2.2. Ingevolge artikel 15, eerste lid, derde volzin, van het Internationaal Verdrag inzake burgerrechten en politieke rechten (hierna: het IVBPR) dient, indien na het begaan van het strafbare feit de wet mocht voorzien in de oplegging van een lichtere straf, de overtreder daarvan te profiteren.

Ingevolge artikel 85a, eerste lid, van de WVW 1994, voorzover thans van belang, kan de RDW aan een natuurlijke persoon de bevoegdheid verlenen motorrijtuigen aan een keuring te onderwerpen. Ten bewijze van deze bevoegdheid verstrekt de RDW de betrokken persoon een bevoegdheidspas.

Ingevolge artikel 86, eerste lid, van de WVW 1994 onderwerpt de RDW ten minste drie van elke honderd voertuigen na een verrichte keuring steekproefsgewijs aan een herkeuring met het oog op het toezicht op:

a. de juiste uitvoering van de keuring;

b. het aan een keuring onderwerpen door daartoe bevoegde natuurlijke personen.

Ingevolge artikel 87a, tweede lid, aanhef en onder b, van de WVW 1994 kan de RDW de bevoegdheid voertuigen aan een keuring te onderwerpen intrekken of de daaraan verbonden voorschriften wijzigen, indien degene aan wie die bevoegdheid is verleend in strijd met de regels, bedoeld in artikel 76, derde lid, een voertuig aan een onderzoek onderwerpt.

Ingevolge artikel 25, eerste lid, van de Erkenningsregeling APK kan de bevoegdheid lichte voertuigen aan een keuring te onderwerpen worden verleend aan een natuurlijk persoon die in het bezit is van een, mede door een door de RDW aangewezen gecommitteerde ondertekend, diploma keurmeester periodieke keuring lichte voertuigen dat is afgegeven door de Stichting VAM, nadat het examen met goed gevolg bij deze instelling is afgelegd.

Ingevolge artikel 27, eerste lid, van de Erkenningsregeling APK wordt, onverminderd het bepaalde in de artikelen 59 tot en met 62, nadat de bevoegdheid voertuigen aan een keuring te onderwerpen is verleend, door de keurmeester iedere twee jaar een toets bij de Stichting VAM afgelegd.

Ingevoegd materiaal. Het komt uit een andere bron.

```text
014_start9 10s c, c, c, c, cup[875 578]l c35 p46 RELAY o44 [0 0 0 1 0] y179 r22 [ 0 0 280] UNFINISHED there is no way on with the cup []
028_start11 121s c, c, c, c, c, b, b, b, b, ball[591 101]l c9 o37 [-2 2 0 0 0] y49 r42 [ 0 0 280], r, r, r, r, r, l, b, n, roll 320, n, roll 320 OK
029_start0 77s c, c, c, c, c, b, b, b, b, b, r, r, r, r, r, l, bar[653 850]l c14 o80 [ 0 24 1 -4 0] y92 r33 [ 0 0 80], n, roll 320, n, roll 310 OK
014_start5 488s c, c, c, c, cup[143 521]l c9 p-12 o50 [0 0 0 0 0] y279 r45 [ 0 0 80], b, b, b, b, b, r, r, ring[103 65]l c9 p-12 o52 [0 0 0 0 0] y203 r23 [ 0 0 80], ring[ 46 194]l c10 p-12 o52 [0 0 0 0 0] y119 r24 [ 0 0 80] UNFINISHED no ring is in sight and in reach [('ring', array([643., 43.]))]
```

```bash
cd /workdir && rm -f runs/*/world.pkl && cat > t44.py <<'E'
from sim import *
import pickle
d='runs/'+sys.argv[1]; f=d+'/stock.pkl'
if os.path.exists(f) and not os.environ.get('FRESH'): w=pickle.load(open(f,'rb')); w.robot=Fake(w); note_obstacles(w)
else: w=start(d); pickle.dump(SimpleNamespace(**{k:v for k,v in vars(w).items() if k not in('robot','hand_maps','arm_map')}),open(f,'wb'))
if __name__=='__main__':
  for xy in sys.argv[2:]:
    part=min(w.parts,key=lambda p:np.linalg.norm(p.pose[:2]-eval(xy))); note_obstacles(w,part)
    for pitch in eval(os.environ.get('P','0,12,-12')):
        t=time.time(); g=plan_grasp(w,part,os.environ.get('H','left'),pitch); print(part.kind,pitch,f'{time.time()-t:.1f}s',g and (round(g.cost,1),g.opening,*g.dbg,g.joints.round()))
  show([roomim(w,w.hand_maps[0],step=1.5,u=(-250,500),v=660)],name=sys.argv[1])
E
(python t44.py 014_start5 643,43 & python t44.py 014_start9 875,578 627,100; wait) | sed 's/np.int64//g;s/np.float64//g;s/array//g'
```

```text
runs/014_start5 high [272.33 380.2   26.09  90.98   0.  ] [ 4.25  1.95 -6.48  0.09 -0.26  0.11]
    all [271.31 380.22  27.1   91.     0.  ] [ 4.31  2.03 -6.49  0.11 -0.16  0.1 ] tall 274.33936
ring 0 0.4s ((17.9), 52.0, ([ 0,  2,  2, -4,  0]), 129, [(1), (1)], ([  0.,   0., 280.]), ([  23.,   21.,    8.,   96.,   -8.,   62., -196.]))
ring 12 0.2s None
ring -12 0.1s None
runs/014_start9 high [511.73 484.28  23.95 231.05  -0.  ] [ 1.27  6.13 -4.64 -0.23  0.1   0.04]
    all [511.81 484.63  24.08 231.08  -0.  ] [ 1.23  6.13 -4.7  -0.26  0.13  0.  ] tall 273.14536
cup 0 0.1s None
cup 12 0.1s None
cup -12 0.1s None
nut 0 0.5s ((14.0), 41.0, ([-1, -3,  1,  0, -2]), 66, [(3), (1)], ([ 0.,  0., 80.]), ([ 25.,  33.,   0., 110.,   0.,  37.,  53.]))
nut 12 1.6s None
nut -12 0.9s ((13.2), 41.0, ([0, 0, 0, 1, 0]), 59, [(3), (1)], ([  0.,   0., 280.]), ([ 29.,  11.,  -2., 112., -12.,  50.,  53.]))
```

Ingevolge artikel 53, tweede lid, van de Erkenningsregeling APK, voorzover thans van belang, wordt in het kader van het toezicht op de keurmeester een systeem van bonus- en strafpunten voor de keurmeester vastgesteld, dat bekend wordt gemaakt in de Staatscourant. Aan de hand van dit systeem kan worden vastgesteld of de bevoegdheid voertuigen aan een keuring te onderwerpen wordt ingetrokken.

Ingevolge artikel 5, aanhef en onder a, van de Bekendmaking vaststelling cusumsysteem Keurmeester-APK wordt een procedure tot intrekking van de keuringsbevoegdheid begonnen indien de cusumstand 10 wordt overschreden.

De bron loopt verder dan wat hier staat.